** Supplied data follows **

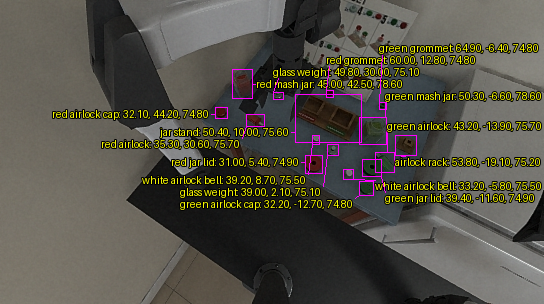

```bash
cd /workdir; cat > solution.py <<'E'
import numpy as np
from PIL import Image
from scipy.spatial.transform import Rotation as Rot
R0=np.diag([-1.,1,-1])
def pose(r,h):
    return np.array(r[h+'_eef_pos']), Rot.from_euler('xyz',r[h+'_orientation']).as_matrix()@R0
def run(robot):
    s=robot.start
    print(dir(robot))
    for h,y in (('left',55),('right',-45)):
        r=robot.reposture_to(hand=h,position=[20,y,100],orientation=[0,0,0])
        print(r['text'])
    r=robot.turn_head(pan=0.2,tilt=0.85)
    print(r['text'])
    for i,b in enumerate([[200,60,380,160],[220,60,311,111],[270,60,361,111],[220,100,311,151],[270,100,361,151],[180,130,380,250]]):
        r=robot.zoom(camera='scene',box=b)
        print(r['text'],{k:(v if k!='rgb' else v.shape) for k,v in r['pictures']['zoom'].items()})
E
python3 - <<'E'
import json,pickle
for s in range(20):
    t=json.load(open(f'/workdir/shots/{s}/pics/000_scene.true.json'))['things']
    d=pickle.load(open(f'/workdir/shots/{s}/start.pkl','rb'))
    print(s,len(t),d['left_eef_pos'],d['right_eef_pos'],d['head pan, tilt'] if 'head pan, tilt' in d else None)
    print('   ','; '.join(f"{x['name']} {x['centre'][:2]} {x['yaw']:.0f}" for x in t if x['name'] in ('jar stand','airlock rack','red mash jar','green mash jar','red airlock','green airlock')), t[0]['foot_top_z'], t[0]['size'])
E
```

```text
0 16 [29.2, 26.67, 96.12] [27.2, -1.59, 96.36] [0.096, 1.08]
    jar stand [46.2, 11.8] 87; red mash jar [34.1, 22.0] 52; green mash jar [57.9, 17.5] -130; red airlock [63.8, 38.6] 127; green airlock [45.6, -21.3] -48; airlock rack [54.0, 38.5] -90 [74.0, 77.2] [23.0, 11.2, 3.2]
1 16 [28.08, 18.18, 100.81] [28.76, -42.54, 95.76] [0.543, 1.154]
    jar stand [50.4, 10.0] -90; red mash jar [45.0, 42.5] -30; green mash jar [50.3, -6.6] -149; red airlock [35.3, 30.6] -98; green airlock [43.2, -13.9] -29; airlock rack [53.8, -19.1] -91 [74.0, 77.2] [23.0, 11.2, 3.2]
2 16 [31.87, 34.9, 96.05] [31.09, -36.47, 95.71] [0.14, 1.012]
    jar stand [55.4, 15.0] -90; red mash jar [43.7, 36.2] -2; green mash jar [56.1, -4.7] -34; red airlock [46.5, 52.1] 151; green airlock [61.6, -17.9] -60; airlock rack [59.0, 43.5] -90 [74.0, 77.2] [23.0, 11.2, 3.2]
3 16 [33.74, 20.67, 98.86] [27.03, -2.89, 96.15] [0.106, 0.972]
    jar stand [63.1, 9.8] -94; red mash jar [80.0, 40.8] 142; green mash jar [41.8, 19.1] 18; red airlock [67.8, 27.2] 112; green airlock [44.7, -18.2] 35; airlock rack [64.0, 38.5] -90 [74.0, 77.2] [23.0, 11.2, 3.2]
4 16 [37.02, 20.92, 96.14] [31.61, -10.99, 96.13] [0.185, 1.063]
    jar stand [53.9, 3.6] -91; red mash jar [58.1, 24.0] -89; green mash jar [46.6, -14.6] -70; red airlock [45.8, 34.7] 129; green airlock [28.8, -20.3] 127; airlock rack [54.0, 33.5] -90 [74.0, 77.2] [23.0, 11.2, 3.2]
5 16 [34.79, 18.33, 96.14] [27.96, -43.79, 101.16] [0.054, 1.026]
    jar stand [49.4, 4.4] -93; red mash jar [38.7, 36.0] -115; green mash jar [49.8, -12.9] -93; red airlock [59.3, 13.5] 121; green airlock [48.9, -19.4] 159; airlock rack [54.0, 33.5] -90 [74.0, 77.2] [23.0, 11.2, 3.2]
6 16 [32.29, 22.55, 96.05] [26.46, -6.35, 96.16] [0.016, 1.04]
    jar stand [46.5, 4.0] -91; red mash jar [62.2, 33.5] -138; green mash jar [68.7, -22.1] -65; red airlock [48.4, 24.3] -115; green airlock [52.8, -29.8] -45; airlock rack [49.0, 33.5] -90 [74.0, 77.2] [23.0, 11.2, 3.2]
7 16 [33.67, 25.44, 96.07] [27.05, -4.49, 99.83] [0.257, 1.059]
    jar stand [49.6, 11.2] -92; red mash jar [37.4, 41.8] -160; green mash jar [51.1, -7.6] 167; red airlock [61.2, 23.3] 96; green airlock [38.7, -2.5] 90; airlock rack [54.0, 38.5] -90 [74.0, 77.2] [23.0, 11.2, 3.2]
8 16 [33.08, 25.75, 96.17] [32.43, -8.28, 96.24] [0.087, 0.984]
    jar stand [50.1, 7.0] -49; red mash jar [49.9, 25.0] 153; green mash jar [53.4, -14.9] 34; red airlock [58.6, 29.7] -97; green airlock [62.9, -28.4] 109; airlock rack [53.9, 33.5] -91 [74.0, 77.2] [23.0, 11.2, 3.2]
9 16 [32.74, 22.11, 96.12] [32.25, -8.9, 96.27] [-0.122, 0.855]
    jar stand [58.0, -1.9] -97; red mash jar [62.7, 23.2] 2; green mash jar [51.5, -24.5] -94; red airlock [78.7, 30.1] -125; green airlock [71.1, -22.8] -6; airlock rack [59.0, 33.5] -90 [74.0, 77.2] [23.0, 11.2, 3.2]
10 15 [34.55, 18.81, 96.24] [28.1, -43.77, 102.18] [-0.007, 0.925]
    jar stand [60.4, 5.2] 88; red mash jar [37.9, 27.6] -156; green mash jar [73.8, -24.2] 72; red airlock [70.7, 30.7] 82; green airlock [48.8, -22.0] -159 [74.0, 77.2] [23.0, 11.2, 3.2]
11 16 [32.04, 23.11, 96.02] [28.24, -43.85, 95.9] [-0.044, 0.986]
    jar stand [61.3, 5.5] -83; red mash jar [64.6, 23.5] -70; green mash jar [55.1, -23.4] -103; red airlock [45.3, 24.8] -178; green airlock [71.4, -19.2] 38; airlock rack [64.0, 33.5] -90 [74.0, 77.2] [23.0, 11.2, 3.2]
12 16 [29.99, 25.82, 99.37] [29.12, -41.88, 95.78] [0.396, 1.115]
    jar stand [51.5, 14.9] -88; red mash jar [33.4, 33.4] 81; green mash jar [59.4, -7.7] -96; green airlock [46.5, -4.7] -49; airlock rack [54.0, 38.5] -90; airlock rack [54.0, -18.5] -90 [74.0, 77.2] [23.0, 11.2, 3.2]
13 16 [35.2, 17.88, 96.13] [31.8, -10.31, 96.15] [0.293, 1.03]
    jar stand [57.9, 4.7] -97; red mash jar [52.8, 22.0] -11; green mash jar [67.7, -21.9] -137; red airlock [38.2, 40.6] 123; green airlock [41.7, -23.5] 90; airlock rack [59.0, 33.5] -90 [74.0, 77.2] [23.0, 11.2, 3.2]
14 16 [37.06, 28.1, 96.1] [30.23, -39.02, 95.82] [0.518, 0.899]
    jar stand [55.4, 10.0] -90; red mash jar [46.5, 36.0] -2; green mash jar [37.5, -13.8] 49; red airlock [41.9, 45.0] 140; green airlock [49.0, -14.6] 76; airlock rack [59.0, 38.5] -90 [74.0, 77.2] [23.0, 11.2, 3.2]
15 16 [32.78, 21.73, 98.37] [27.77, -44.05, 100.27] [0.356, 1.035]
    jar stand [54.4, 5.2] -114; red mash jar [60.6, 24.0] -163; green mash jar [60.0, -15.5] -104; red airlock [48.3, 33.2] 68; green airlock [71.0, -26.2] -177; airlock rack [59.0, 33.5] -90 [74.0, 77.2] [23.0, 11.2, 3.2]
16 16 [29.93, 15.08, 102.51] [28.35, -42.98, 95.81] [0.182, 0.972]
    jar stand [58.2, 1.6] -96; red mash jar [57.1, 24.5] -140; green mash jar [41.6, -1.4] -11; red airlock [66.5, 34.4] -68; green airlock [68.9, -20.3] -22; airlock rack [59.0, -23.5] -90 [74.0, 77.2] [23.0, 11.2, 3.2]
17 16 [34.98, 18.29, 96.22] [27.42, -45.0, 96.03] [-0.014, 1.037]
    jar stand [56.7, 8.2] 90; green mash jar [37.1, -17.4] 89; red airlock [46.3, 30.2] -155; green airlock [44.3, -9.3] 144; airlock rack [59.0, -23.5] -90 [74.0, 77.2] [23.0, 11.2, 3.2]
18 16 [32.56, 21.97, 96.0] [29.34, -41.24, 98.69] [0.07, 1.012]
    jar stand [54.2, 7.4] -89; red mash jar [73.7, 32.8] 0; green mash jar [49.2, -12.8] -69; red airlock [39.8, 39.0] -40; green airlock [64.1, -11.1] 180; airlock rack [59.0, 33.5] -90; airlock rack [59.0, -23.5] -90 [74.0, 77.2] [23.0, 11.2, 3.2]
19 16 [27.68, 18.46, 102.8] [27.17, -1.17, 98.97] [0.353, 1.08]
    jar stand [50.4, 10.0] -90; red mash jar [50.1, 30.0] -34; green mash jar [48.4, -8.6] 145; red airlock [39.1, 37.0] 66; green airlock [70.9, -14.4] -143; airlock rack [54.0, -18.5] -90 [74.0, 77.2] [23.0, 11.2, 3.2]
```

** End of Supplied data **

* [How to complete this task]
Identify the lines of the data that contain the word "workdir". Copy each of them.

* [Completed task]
cd /workdir; cat > solution.py <<'E'
    t=json.load(open(f'/workdir/shots/{s}/pics/000_scene.true.json'))['things']
    d=pickle.load(open(f'/workdir/shots/{s}/start.pkl','rb'))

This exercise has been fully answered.